Chris Lilley, the Australian creator and star of the mockumentary series “We Can Be Heroes” (otherwise known as “The Nominees” in the U.S.) and “Summer Heights High,” presents another hilarious race- and gender-bending surrealist soup with “Angry Boys,” premiering Sunday, Jan. 1, on HBO.

“Hopefully this series is really compelling,” Lilley says. “It's shocking and confronting at times and hilarious at other times. It has you laughing one minute, crying the next.”

As with his previous series, it's the characters that drive “Angry Boys,” and Lilley's skill in convincing you that he's a Japanese woman one minute and a young black man the next.

“I just really wanted to push it a little further, so I took on some pretty interesting characters this time,” Lilley says. Indeed he does. Meet the six characters Lilley plays in “Angry Boys”: Daniel and Nathan Sims are obnoxious teenage identical twins who live on a farm in Australia. The Sims boys are the central characters in “Angry Boys,” tying the rest of Lilley's characters together.

“They've been with me ever since ‘We Can Be Heroes,'” Lilley says of his favorite recurring characters. “I just love the relationship between the two of them. I love writing for them and playing them.”

Blake Oakfield is a surfing legend from a small Australian seaside town who lost his testicles to a gunshot wound suffered during surfer gang turf wars. Blake sees it as something of a badge of honor, letting his mates repeatedly kick him in the crotch to prove it.

“When we shot that, there were a few kicks that went a little too far,” Lilley says. “But I had to get into the performance of it as being completely fine ... but it wasn't always fine.”

Jen Okazaki is the overbearing mother of young skateboarding prodigy Tim. Jen moves her family from the U.S. to Japan to transform Tim into the first gay skateboard star (though Tim vehemently insists he's straight).

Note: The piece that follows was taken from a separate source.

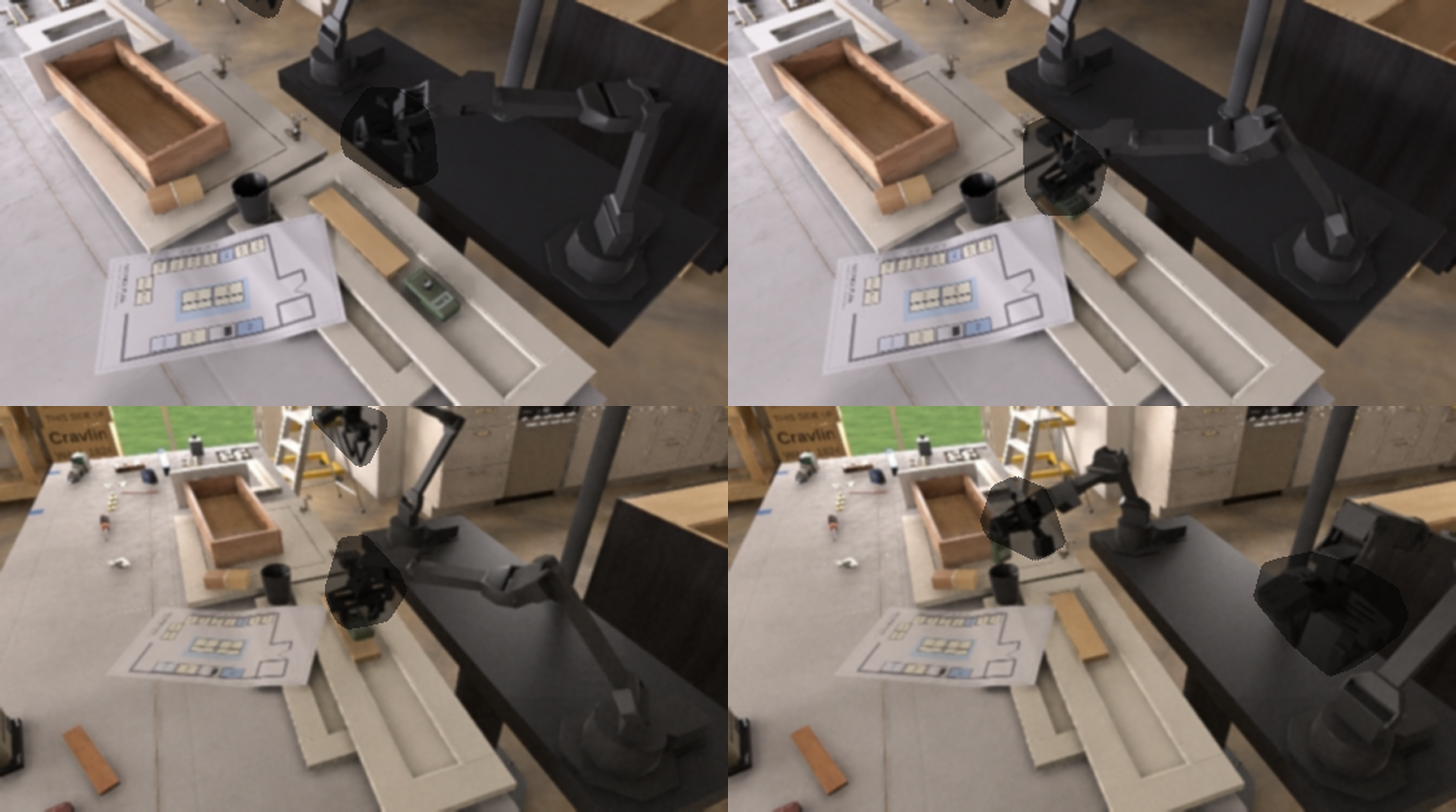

As enterprising as she is imperious, Jen launches Gay Style Enterprises to cash in on Tim's manufactured gay image.

“Tokyo was amazing, because I hadn't actually been there before,” Lilley says of shooting Jen's story in Japan. “I wrote about it without having experienced it.”

This led to a little culture shock at times. “I realized that the character of Jen is nothing like a Japanese woman,” Lilley says. “Also, the gay thing was interesting because I had this idea that in Japan this idea of being gay was cool.”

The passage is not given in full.